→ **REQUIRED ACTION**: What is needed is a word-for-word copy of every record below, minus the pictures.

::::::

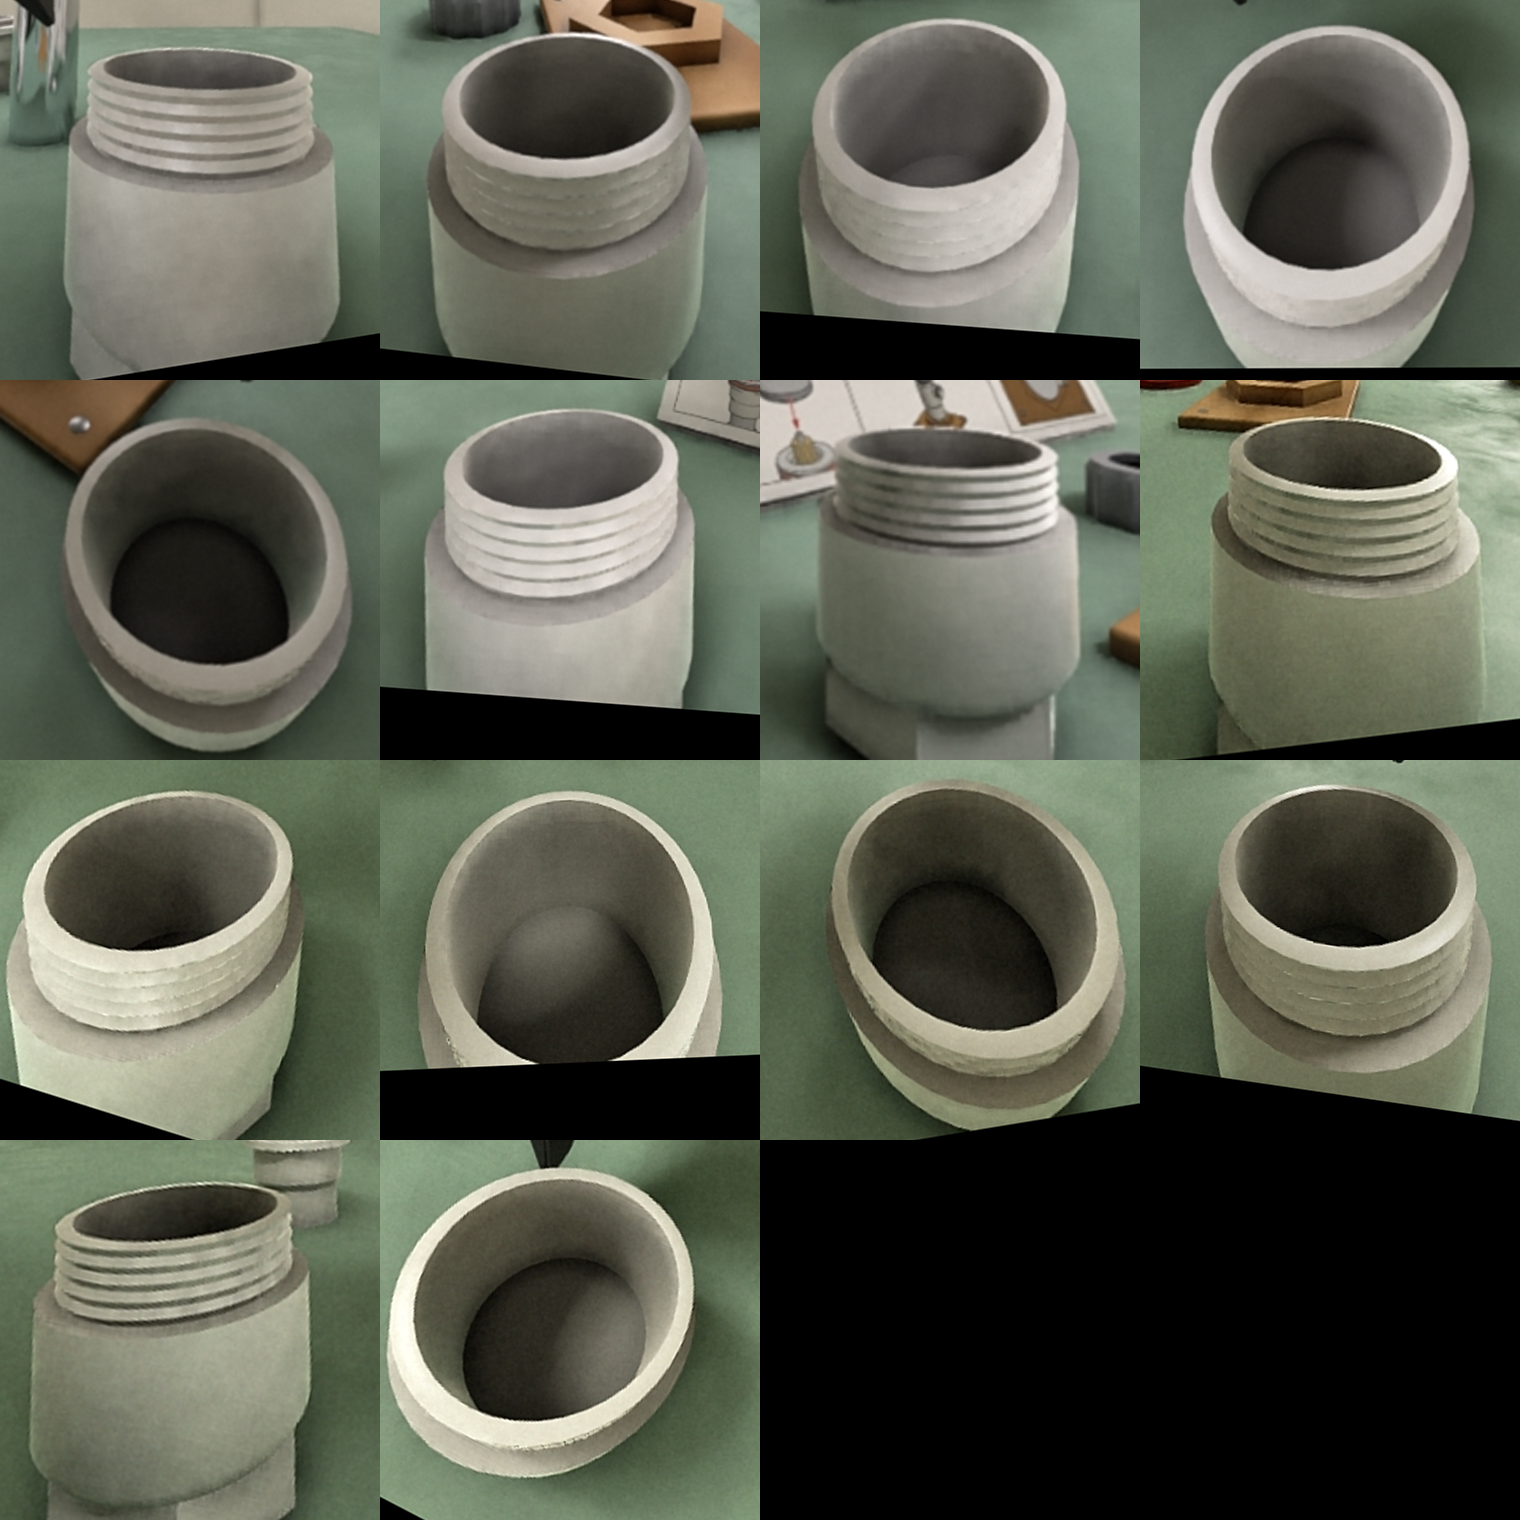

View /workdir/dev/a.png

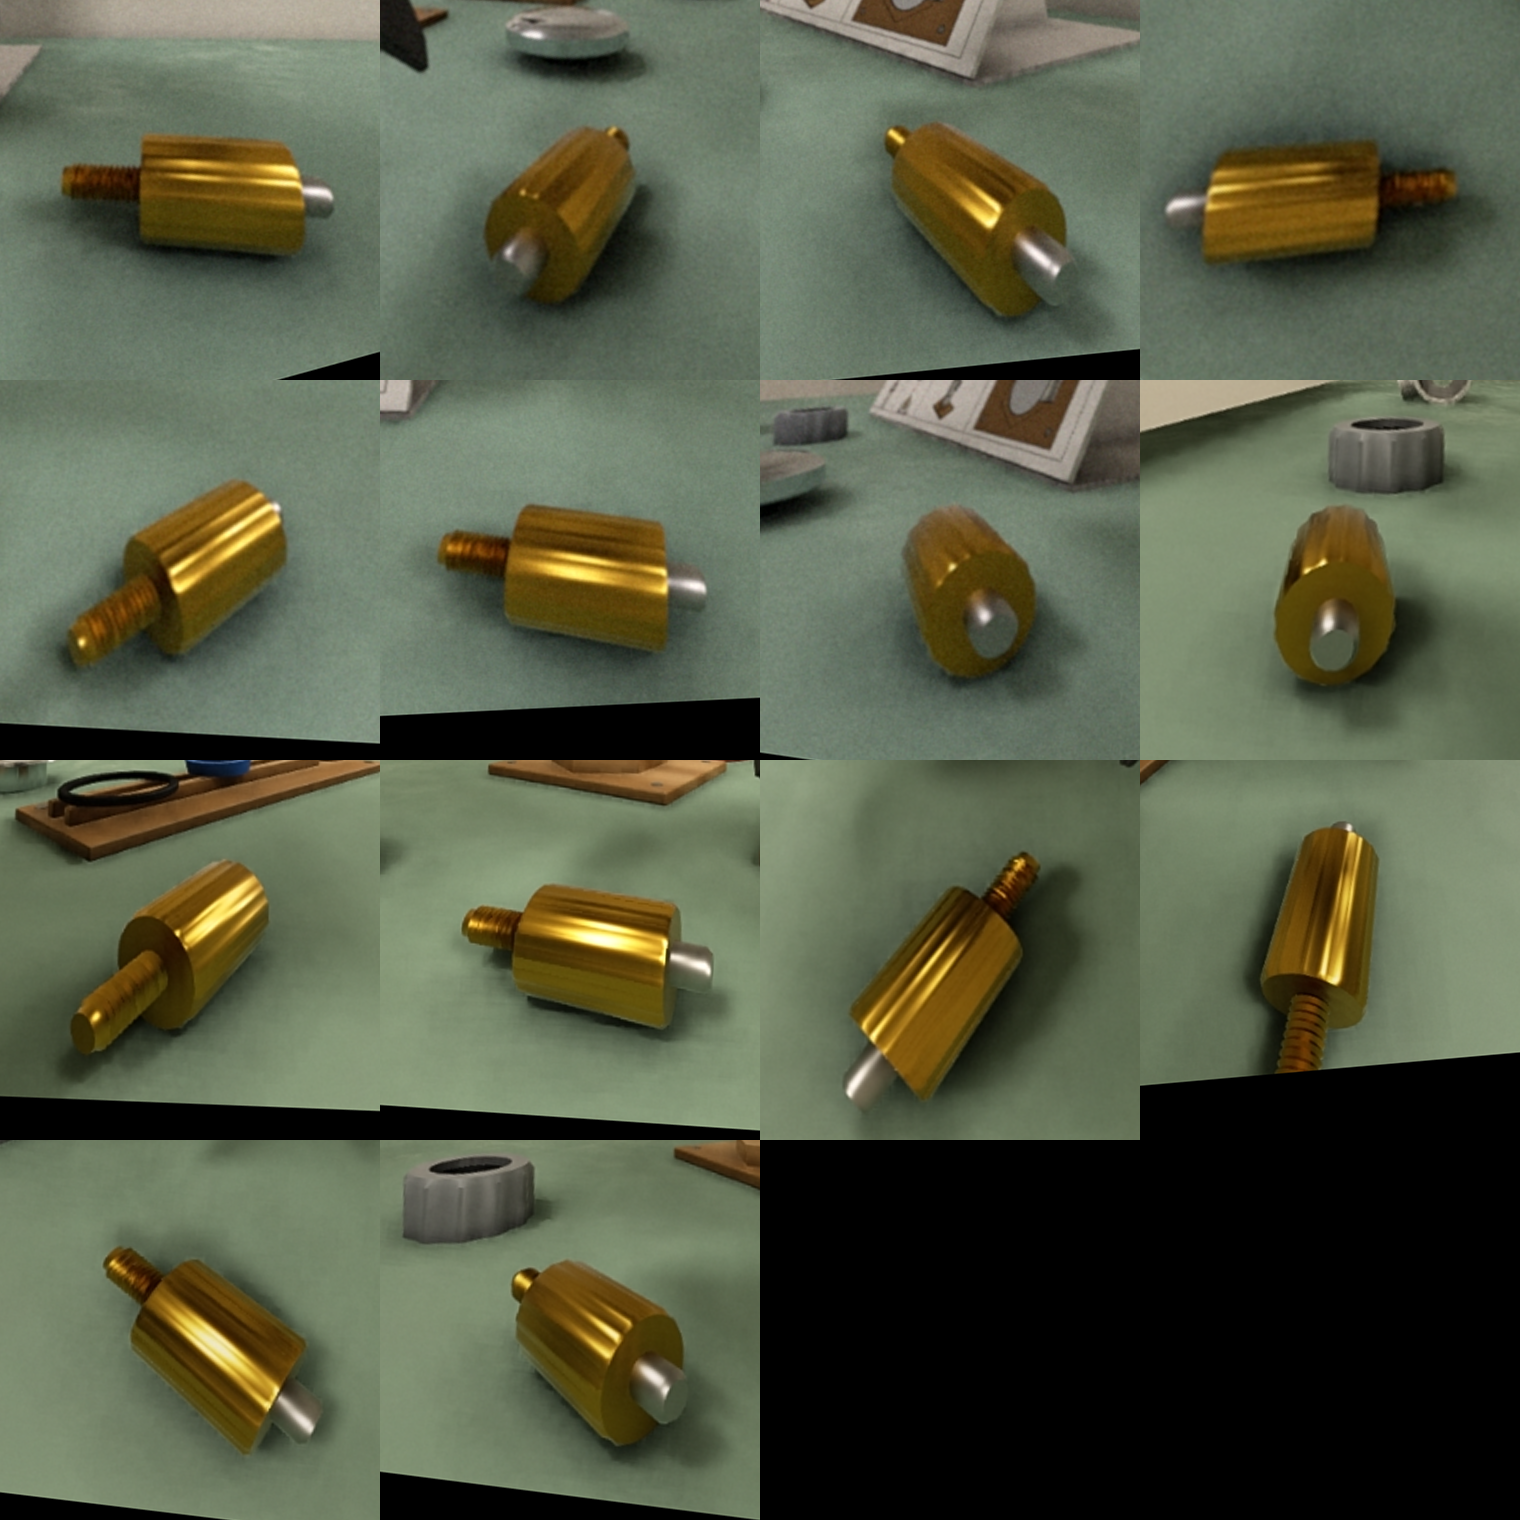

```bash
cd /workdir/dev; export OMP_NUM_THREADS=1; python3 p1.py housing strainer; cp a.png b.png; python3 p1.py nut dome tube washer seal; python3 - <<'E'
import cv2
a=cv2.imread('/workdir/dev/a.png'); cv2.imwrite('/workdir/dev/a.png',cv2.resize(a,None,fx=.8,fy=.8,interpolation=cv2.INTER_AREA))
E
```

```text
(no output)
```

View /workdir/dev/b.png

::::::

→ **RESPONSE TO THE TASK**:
View /workdir/dev/a.png


```bash
cd /workdir/dev; export OMP_NUM_THREADS=1; python3 p1.py housing strainer; cp a.png b.png; python3 p1.py nut dome tube washer seal; python3 - <<'E'
import cv2
a=cv2.imread('/workdir/dev/a.png'); cv2.imwrite('/workdir/dev/a.png',cv2.resize(a,None,fx=.8,fy=.8,interpolation=cv2.INTER_AREA))
E
```

```text
(no output)
```

View /workdir/dev/b.png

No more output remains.